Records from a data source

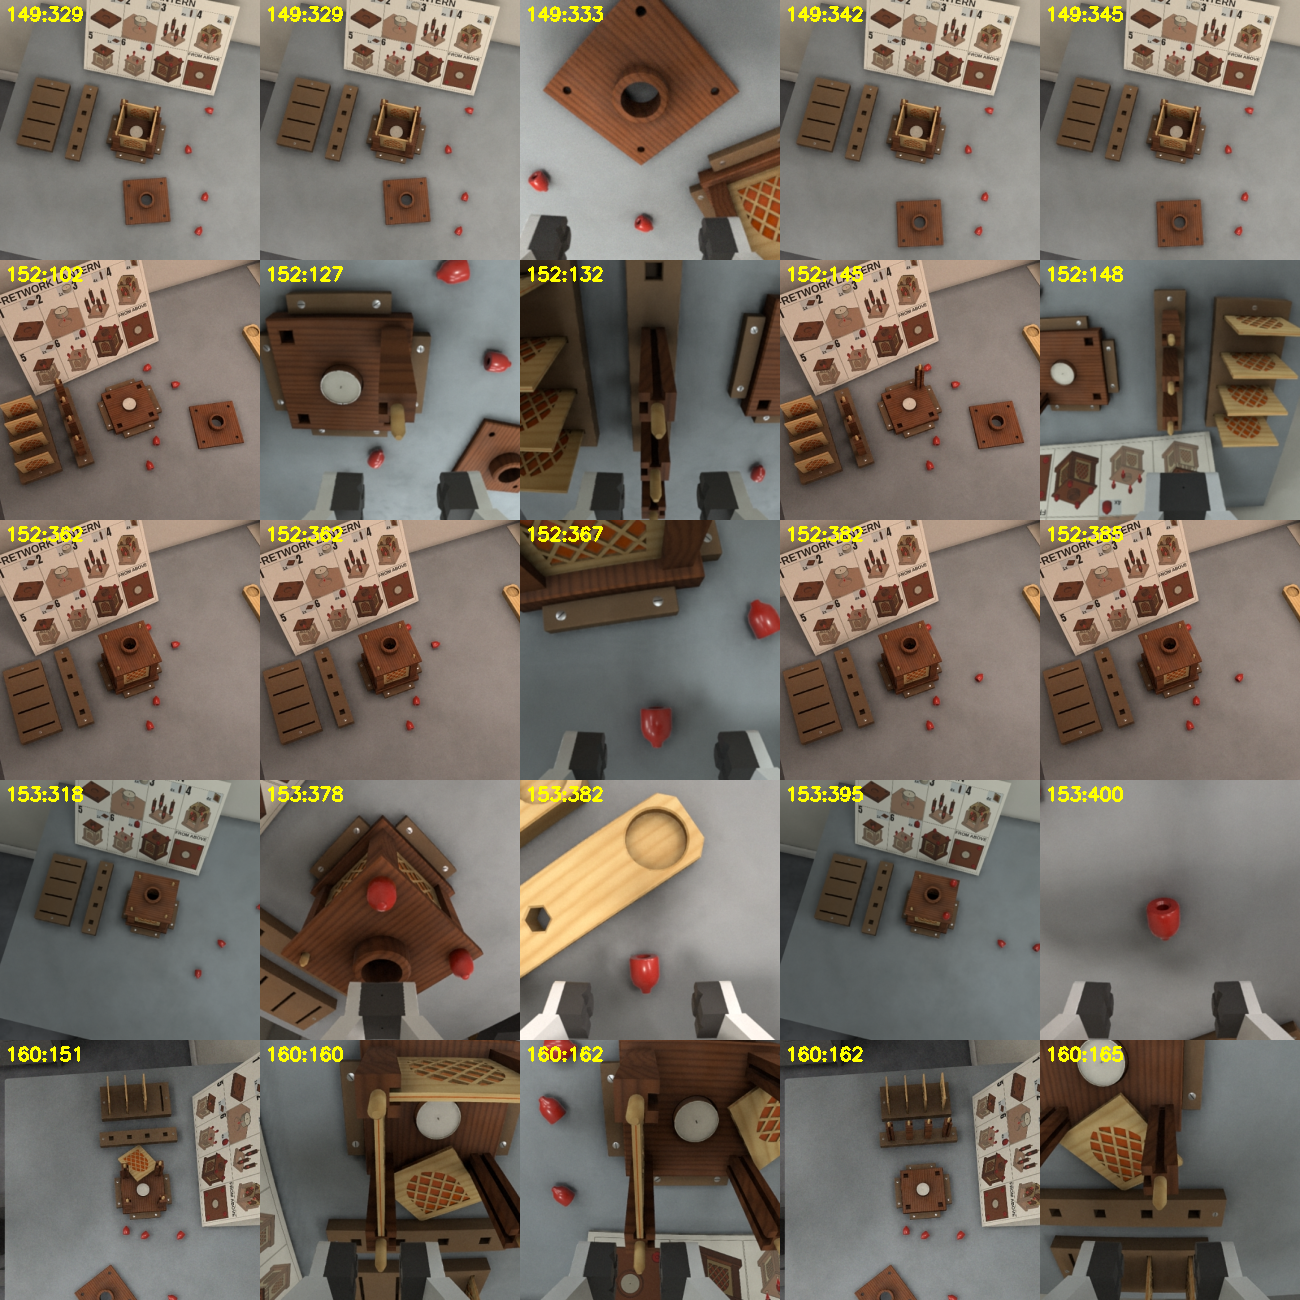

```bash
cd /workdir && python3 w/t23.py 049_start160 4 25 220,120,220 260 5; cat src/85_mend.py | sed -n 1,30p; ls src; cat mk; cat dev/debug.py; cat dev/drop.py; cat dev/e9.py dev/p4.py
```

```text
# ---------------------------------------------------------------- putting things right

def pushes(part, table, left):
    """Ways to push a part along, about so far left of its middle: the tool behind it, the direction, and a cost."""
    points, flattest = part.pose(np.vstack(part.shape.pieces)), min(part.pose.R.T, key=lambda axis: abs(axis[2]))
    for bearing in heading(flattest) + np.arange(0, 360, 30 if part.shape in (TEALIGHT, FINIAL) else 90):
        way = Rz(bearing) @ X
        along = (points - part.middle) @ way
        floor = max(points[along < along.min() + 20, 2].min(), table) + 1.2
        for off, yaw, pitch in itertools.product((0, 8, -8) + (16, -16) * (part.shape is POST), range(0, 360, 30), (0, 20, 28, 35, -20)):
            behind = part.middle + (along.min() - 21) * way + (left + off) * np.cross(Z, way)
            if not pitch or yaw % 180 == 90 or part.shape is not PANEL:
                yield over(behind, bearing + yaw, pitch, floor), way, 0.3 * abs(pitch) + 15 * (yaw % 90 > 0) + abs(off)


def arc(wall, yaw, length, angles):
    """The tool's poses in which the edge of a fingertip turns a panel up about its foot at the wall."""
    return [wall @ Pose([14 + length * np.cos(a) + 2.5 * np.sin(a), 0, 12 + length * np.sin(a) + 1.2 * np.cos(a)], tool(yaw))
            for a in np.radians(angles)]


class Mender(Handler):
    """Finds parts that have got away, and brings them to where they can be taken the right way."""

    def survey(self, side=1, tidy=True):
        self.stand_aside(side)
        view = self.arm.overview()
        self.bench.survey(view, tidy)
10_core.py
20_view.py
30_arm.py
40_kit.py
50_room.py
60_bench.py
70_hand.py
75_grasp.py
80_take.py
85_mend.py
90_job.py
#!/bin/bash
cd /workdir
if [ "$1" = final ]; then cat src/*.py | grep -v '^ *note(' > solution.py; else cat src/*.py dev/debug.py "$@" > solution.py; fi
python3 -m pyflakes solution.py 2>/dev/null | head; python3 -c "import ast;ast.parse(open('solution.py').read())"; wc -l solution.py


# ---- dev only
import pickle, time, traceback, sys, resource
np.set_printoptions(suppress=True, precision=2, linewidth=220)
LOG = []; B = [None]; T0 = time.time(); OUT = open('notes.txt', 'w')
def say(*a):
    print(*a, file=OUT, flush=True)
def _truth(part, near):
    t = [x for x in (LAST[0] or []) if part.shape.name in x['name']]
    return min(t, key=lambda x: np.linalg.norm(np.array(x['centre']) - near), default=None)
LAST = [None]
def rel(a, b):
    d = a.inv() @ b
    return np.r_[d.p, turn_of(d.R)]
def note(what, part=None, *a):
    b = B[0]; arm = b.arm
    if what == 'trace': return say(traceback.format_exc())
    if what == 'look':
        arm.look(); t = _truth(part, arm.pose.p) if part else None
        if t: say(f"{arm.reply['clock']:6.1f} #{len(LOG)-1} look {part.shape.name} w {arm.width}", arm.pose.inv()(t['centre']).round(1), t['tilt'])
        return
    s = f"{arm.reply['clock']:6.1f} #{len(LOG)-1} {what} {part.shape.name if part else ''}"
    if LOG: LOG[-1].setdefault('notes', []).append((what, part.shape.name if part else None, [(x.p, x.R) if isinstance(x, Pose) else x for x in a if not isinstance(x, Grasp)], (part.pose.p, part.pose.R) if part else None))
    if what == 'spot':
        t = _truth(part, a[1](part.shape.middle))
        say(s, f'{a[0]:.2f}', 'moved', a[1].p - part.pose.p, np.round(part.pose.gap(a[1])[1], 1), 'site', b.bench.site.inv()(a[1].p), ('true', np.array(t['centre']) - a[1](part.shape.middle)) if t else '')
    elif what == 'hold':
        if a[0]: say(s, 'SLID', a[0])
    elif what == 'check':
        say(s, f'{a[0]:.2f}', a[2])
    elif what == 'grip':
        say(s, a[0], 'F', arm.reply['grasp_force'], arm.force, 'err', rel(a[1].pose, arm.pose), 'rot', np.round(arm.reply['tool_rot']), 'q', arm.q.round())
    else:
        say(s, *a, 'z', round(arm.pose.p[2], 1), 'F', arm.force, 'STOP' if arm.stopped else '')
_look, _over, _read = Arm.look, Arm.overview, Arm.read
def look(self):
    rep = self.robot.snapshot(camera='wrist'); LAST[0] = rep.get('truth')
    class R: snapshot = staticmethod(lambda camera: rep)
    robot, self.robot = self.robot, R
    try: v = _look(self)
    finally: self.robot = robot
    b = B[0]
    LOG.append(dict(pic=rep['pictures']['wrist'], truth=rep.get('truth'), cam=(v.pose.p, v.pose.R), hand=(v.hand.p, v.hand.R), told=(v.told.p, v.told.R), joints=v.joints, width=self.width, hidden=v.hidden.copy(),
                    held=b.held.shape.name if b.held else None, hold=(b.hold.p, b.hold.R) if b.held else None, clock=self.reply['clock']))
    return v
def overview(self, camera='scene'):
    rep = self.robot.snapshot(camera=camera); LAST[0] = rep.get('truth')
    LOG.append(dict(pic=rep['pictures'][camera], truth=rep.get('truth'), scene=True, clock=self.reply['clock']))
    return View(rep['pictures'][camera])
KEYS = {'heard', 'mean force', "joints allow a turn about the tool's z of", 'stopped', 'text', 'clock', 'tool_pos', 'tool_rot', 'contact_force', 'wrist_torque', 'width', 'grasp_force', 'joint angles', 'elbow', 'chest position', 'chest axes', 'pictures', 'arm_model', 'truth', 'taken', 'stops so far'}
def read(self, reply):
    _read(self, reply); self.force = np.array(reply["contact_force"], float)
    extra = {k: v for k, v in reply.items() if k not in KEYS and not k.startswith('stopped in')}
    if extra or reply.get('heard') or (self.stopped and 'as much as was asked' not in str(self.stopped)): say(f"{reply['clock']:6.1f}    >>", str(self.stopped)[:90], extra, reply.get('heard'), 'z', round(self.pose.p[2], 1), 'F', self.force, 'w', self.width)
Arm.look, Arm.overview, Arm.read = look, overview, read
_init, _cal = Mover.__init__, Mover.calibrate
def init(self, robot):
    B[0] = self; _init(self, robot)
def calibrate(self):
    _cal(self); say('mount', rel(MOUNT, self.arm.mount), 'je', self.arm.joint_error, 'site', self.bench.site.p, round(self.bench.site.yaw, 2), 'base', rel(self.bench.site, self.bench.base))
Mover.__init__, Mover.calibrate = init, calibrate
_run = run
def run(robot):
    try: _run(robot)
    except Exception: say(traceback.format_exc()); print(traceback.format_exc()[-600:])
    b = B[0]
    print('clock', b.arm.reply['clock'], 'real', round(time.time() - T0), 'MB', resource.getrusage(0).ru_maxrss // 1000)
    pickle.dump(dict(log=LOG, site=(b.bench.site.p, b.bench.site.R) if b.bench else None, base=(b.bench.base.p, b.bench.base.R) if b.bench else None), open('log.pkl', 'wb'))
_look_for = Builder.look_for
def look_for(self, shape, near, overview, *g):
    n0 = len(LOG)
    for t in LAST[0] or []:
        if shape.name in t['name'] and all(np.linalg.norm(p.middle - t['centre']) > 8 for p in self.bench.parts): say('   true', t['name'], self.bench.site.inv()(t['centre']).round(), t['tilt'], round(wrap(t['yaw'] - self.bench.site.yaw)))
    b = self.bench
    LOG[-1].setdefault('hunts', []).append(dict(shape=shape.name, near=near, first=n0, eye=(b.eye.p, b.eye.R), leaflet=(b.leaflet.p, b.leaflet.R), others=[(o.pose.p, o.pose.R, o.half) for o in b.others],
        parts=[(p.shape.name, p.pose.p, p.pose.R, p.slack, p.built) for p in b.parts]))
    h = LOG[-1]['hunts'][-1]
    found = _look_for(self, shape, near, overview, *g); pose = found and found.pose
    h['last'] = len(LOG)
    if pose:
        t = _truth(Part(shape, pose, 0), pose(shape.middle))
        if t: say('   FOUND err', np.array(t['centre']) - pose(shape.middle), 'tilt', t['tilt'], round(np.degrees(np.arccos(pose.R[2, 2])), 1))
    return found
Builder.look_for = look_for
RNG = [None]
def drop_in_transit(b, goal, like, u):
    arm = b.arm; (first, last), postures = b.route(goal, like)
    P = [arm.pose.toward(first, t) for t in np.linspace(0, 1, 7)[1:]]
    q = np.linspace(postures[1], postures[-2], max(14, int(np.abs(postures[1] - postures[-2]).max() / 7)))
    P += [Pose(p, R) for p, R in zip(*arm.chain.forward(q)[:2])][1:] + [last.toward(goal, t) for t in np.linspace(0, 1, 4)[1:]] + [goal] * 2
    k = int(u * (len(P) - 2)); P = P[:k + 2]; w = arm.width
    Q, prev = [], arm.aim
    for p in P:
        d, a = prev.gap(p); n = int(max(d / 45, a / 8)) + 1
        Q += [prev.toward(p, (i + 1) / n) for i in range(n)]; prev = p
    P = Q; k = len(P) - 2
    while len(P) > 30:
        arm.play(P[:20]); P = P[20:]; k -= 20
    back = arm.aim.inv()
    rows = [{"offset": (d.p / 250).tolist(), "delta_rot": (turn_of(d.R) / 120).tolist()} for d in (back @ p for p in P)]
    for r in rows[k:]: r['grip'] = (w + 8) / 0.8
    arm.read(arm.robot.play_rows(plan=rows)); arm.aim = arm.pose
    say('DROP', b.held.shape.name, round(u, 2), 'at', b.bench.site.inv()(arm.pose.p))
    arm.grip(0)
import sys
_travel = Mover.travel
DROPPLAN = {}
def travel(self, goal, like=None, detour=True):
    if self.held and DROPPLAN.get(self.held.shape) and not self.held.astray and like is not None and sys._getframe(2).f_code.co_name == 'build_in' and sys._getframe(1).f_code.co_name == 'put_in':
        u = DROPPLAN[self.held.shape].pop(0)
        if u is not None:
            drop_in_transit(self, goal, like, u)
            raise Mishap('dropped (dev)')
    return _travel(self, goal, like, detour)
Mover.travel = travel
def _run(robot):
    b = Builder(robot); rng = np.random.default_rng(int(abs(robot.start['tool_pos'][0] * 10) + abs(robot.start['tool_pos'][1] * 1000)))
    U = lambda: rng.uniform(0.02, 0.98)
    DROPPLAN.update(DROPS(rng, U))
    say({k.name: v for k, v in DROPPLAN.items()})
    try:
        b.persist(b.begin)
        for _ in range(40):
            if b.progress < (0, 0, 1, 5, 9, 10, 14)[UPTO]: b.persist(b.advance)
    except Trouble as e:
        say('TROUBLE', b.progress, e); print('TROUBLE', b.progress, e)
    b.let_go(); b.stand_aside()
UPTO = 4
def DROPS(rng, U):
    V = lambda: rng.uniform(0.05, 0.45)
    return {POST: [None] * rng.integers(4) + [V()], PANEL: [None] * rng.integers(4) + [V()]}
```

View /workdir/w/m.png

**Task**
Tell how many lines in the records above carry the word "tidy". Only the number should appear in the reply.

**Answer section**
2